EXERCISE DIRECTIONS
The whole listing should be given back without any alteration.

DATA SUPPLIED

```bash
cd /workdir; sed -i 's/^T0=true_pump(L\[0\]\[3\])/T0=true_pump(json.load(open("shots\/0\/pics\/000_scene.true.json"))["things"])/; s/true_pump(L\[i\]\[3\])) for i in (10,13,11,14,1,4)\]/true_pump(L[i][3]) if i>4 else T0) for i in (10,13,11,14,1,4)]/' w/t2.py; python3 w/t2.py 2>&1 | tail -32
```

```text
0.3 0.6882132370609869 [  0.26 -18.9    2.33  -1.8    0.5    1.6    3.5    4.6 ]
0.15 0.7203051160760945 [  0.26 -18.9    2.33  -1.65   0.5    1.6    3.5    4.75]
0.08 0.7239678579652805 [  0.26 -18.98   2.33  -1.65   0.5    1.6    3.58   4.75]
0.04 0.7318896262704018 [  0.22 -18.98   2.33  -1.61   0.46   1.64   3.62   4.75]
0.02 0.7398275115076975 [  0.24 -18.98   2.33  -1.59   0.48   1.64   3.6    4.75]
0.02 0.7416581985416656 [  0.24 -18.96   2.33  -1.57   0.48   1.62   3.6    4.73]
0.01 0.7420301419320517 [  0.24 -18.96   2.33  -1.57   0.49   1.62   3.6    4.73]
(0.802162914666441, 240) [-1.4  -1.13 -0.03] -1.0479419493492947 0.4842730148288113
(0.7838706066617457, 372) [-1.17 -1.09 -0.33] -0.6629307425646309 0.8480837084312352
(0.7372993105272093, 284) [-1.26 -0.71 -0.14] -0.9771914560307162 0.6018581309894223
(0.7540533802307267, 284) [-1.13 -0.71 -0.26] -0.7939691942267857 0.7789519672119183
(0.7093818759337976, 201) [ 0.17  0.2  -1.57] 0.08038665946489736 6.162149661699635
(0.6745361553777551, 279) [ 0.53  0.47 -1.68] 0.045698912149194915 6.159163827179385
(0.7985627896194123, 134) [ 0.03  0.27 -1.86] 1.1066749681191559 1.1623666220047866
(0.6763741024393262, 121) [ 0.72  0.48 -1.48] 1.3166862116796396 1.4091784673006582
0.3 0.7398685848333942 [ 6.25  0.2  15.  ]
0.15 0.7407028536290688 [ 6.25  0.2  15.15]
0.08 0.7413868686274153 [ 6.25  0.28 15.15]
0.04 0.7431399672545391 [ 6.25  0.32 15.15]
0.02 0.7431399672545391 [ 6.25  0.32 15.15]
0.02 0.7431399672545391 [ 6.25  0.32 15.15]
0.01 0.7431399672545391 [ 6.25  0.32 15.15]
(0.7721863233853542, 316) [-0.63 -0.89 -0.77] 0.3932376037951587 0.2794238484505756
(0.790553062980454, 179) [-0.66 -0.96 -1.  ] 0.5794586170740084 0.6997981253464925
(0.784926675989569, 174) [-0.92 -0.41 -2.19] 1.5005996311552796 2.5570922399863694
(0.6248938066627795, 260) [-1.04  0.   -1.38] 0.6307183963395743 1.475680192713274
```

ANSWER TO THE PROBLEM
```bash
cd /workdir; sed -i 's/^T0=true_pump(L\[0\]\[3\])/T0=true_pump(json.load(open("shots\/0\/pics\/000_scene.true.json"))["things"])/; s/true_pump(L\[i\]\[3\])) for i in (10,13,11,14,1,4)\]/true_pump(L[i][3]) if i>4 else T0) for i in (10,13,11,14,1,4)]/' w/t2.py; python3 w/t2.py 2>&1 | tail -32
```

```text
0.3 0.6882132370609869 [  0.26 -18.9    2.33  -1.8    0.5    1.6    3.5    4.6 ]
0.15 0.7203051160760945 [  0.26 -18.9    2.33  -1.65   0.5    1.6    3.5    4.75]
0.08 0.7239678579652805 [  0.26 -18.98   2.33  -1.65   0.5    1.6    3.58   4.75]
0.04 0.7318896262704018 [  0.22 -18.98   2.33  -1.61   0.46   1.64   3.62   4.75]
0.02 0.7398275115076975 [  0.24 -18.98   2.33  -1.59   0.48   1.64   3.6    4.75]
0.02 0.7416581985416656 [  0.24 -18.96   2.33  -1.57   0.48   1.62   3.6    4.73]
0.01 0.7420301419320517 [  0.24 -18.96   2.33  -1.57   0.49   1.62   3.6    4.73]
(0.802162914666441, 240) [-1.4  -1.13 -0.03] -1.0479419493492947 0.4842730148288113
(0.7838706066617457, 372) [-1.17 -1.09 -0.33] -0.6629307425646309 0.8480837084312352
(0.7372993105272093, 284) [-1.26 -0.71 -0.14] -0.9771914560307162 0.6018581309894223
(0.7540533802307267, 284) [-1.13 -0.71 -0.26] -0.7939691942267857 0.7789519672119183
(0.7093818759337976, 201) [ 0.17  0.2  -1.57] 0.08038665946489736 6.162149661699635
(0.6745361553777551, 279) [ 0.53  0.47 -1.68] 0.045698912149194915 6.159163827179385
(0.7985627896194123, 134) [ 0.03  0.27 -1.86] 1.1066749681191559 1.1623666220047866
(0.6763741024393262, 121) [ 0.72  0.48 -1.48] 1.3166862116796396 1.4091784673006582
0.3 0.7398685848333942 [ 6.25  0.2  15.  ]
0.15 0.7407028536290688 [ 6.25  0.2  15.15]
0.08 0.7413868686274153 [ 6.25  0.28 15.15]
0.04 0.7431399672545391 [ 6.25  0.32 15.15]
0.02 0.7431399672545391 [ 6.25  0.32 15.15]
0.02 0.7431399672545391 [ 6.25  0.32 15.15]
0.01 0.7431399672545391 [ 6.25  0.32 15.15]
(0.7721863233853542, 316) [-0.63 -0.89 -0.77] 0.3932376037951587 0.2794238484505756
(0.790553062980454, 179) [-0.66 -0.96 -1.  ] 0.5794586170740084 0.6997981253464925
(0.784926675989569, 174) [-0.92 -0.41 -2.19] 1.5005996311552796 2.5570922399863694
(0.6248938066627795, 260) [-1.04  0.   -1.38] 0.6307183963395743 1.475680192713274
```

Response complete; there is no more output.